Free vs isothermal expansion

Reviewing isothermal expansion

Consider the isothermal expansion of an ideal gas, doubling the initial volume from $V_i=V_0$ to $V_f=2V_0$. Write an expression for the work, $\Delta W$, in terms of $V_0$, $T_0$, and $n$.
Temperature is constant for an isothermal process. The final volume, $V_f=2V_0$ is twice the initial volume $V_0$. $$\Delta W = nRT_0\ln\left(\frac{V_f}{V_i}\right)=nRT\ln 2$$ For 1 kilomole at $T_0=300K$,this works out to
$nRT\ln 2= 1\text{ kMole }*8.314\times 10^3\text{ J/(kMole*K)}*300\text{ K }*0.693$
= $1.73 \times 10^6$ Joules.
But for an ideal gas, the internal energy only dependss on temperature. Using the first law, what is the heat transfer $\Delta Q$? Does the system absorb heat or do the surroundings absorb heat?
First law: $\Delta U = \Delta Q - \Delta W$.
1. This is an ideal gas.
2. The internal energy of an ideal gas only depends on temperature.
3. This is an isothermal process in which $\Delta T=0$
$\Rightarrow \Delta U=0$, and therefore $\Delta W = $ $\Delta Q=1.73 \times 10^6$ Joules . The convention is that positive $\Delta Q$ means heat has been absorbed by the sytem, from its surroundings.
What are the final volume and final temperature of the system?
Initial volume and temperature were $V_0$ and $T_0$. Final volume and temperature are $2V_0$ and $T_0$

Free expansion

Now, consider the "free expansion" of an ideal gas from $V_0$ to $2V_0$. Imagine that we have a rigid, thermally insulated container , the system, with a total volume $2V_0$. Initially, there is a flimsy partition separating the two sides of the container in half, and all the gas occupies one half with a volume of $V_0$ and temperature $T_0$:

A remote controlled dart (of vanishingly small volume) from the vacuum side is launched, puncturing the partition, and the gas explodes out, eventually filling the whole volume, $2V_0$.

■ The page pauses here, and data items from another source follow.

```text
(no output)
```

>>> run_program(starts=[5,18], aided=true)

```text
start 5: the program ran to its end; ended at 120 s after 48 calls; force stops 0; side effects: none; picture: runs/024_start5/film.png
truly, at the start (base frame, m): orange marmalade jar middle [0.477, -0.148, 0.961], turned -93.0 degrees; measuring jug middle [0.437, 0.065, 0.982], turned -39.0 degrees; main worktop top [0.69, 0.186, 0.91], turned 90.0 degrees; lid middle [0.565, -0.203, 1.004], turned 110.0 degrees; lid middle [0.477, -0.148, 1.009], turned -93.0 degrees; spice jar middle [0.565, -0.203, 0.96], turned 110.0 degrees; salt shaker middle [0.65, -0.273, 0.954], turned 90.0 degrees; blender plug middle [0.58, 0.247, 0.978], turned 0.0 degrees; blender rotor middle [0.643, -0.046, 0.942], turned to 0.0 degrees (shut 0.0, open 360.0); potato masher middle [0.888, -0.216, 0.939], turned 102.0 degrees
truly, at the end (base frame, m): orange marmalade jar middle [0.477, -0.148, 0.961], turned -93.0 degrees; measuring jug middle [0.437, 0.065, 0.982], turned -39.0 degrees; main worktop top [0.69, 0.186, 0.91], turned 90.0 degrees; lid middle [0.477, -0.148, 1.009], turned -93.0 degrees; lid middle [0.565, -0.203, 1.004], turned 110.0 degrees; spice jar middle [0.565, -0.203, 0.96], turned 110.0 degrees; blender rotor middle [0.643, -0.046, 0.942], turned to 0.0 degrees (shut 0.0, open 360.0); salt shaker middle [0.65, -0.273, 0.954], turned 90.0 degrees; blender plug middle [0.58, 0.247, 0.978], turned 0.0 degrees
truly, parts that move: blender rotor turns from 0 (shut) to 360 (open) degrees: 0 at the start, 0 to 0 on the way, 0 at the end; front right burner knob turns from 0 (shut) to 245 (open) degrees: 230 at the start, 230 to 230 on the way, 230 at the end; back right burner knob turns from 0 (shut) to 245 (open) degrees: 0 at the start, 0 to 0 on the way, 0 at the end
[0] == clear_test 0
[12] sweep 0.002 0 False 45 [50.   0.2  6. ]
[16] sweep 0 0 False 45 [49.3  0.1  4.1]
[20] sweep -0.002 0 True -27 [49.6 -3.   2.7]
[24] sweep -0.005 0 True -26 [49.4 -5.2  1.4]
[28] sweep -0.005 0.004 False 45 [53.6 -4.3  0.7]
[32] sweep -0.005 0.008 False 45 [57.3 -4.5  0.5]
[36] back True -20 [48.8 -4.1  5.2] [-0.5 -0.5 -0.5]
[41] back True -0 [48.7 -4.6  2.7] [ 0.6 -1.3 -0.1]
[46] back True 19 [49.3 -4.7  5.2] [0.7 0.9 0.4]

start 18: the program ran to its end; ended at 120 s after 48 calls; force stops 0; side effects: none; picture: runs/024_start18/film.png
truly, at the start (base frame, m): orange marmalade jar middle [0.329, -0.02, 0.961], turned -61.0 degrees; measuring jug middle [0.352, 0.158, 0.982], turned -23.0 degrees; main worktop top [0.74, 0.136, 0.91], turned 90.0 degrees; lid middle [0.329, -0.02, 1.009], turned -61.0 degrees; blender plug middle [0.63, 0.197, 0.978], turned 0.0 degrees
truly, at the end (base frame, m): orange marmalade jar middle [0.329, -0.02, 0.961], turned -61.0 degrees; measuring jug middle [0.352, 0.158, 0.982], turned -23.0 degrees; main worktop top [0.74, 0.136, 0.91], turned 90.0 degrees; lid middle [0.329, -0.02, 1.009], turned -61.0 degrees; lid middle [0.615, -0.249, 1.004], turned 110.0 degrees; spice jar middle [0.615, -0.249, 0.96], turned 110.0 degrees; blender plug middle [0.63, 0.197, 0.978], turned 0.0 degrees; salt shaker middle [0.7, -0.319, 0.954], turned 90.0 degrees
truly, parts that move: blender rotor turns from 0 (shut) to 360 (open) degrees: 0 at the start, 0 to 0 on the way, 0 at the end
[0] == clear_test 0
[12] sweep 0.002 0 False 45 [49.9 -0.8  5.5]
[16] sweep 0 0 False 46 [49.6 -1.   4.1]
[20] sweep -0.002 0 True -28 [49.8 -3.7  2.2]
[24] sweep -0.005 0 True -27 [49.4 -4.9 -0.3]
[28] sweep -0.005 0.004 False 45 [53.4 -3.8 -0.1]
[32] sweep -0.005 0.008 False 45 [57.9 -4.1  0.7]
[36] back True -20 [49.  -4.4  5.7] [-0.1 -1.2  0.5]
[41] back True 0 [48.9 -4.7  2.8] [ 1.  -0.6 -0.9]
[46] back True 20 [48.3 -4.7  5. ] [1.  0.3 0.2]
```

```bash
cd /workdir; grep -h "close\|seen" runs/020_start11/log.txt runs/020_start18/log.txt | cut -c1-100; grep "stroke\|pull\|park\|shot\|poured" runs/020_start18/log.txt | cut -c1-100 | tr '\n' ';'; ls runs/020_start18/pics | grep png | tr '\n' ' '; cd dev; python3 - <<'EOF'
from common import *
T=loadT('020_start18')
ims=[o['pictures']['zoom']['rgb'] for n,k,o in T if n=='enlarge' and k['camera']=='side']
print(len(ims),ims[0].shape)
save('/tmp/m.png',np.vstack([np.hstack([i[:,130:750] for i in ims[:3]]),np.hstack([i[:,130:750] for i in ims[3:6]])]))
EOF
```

Did this system give off or absorb heat from its surroundings?
No because the walls of the container are insulated, allowing no heat to flow either in or out of the system. $\Delta Q = 0$.
Did this system perform work on its surroundings or have work performed on it?
No because the walls of the system are rigid meaning $dV=0$, and since $\Delta W=\int P\,dV$, it's not possible that any work was done by the surroundings or by the system. $\Delta W = 0$.
Using the first law, calculate the change to the gas' internal energy, and therefore, calculate the final temperature of the system?
According to the first law, $\Delta U=\Delta Q - \Delta W$. But we just argued above that $\Delta Q=0$ and $\Delta W=0$. And $\Rightarrow\Delta U=0$. Since this is an ideal gas, and the internal energy only depends on temperature, $\Delta U=0\ \Rightarrow \Delta T = 0$ So, the final temperature is $T_0$, and the final volume of the gas is $2V_0$.

And now, a calculation of the entropy change, if possible.

Which process is reversible? Which one irreversible?
The isothermal expansion is reversible. Running the "movie" of the free expansion backwards would mean that all the gas molecules in the right half of the $2V_0$ container would simultaneously approach the left side through a hole in the partition. _Unlikely_ So the free expansion is irreversible.
If you can, calculate the change in entropy using the reversible process.
For a reversible process, we can find the change in entropy by integrating an expression involving the reversible heat flow, $dQ_r$. This is a reversible process, so... $$\begineq \Delta S&=\int\frac{dQ_r}{T}\\ &=\frac1T\int dQ_r\\ &=\frac{\Delta Q_r}{T} \endeq $$ The second line is possible, because we are considering a reversible isothermal process. Plugging in our numbers for 1 kiloMole of an ideal gas at 300 K:
$\Delta S$ $ =1.73 \times 10^6\text{ Joules }/300\text{ K}=$ 5,767 Joules/K.
Is it possible to know the change in entropy of the irreversible process?
Yes! Since $dS$ is an exact differential, the integral of $\Delta S=\int dS$ is path independent. The initial conditions $V_0,T_0$, and the final conditions $2V_0,T_0$ were the same for both the reversible isothermal expansion, and for the irreversible free expansion of the gas. So the change in entropy for the free expansion is the same, +5,767 Joules/K, as the isothermal expansion.

Spakovsky's lecture notes have a thorough discussion of these two expansions. He points out that the net change of entropy of the universe (system + surroundings) is zero for the isothermal expansion, but positive for the free expansion.